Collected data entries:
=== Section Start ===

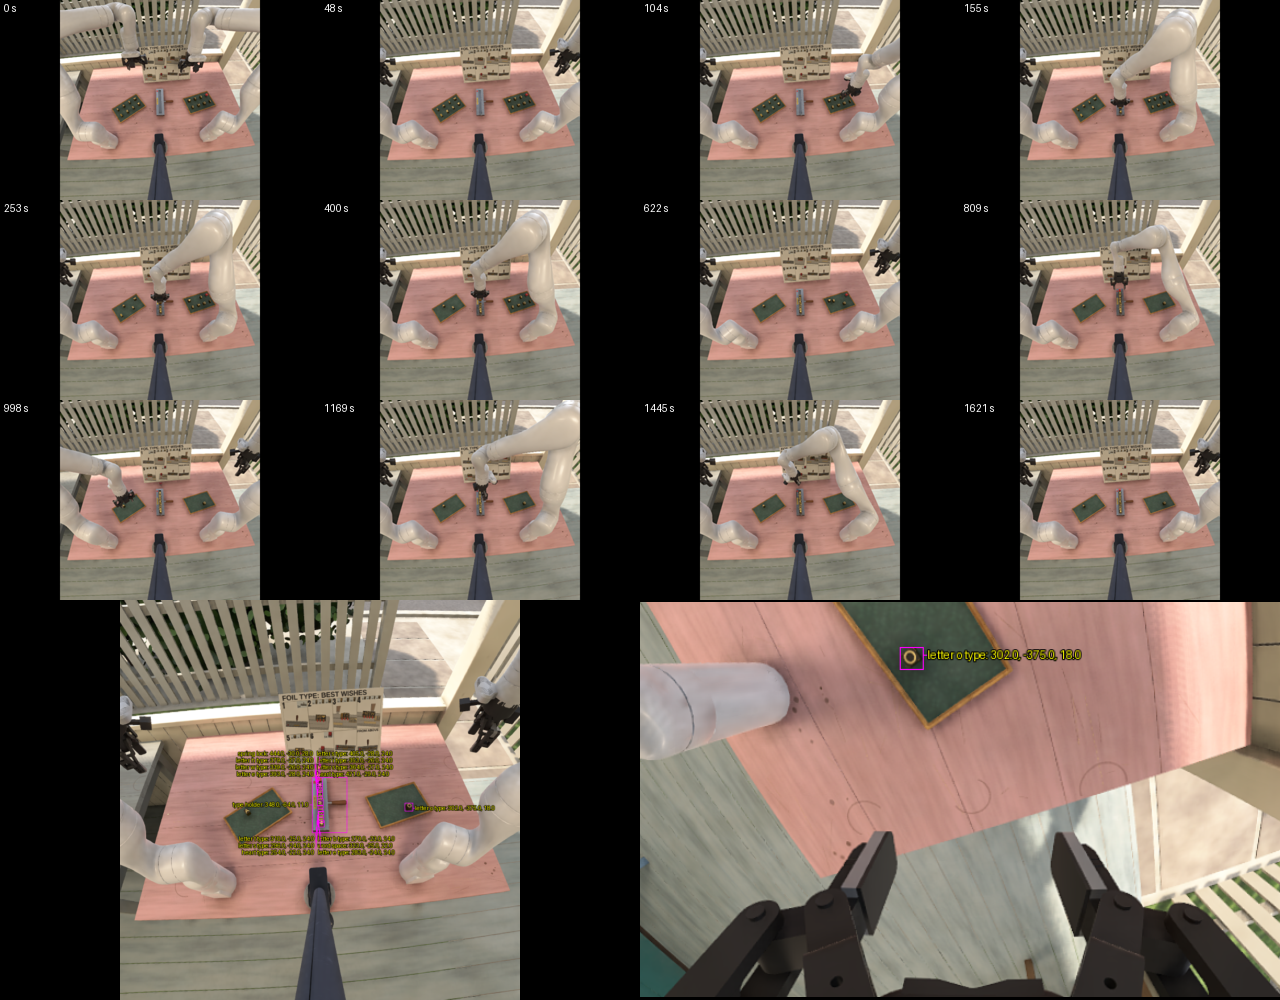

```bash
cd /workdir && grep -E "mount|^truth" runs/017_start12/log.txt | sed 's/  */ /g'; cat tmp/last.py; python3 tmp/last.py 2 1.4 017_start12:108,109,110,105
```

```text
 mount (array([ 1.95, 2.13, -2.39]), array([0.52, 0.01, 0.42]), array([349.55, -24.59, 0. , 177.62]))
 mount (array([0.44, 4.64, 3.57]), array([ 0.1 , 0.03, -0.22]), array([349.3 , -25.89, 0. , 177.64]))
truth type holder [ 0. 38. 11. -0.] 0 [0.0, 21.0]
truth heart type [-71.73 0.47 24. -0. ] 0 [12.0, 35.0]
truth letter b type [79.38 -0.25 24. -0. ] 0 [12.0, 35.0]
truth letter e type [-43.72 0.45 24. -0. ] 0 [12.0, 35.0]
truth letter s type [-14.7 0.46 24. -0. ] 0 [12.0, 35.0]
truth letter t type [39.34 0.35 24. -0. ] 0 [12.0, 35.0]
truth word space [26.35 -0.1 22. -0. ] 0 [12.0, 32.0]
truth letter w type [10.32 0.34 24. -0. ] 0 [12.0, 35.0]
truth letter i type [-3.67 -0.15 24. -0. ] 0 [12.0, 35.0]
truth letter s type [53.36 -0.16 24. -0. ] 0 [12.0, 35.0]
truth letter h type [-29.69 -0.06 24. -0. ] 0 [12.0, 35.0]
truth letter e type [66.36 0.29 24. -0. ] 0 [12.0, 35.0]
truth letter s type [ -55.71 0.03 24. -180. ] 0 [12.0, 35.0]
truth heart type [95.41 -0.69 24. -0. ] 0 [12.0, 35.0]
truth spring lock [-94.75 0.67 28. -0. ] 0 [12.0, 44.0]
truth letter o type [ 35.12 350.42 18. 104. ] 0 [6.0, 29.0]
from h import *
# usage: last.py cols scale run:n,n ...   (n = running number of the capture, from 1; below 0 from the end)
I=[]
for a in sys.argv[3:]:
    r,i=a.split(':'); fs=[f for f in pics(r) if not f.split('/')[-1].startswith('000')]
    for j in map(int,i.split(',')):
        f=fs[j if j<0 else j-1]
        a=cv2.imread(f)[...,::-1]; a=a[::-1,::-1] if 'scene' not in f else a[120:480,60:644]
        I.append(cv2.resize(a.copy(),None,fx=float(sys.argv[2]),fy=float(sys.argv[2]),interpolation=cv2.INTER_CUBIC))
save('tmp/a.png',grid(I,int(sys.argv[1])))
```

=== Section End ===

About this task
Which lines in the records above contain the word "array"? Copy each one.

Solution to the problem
 mount (array([ 1.95, 2.13, -2.39]), array([0.52, 0.01, 0.42]), array([349.55, -24.59, 0. , 177.62]))
 mount (array([0.44, 4.64, 3.57]), array([ 0.1 , 0.03, -0.22]), array([349.3 , -25.89, 0. , 177.64]))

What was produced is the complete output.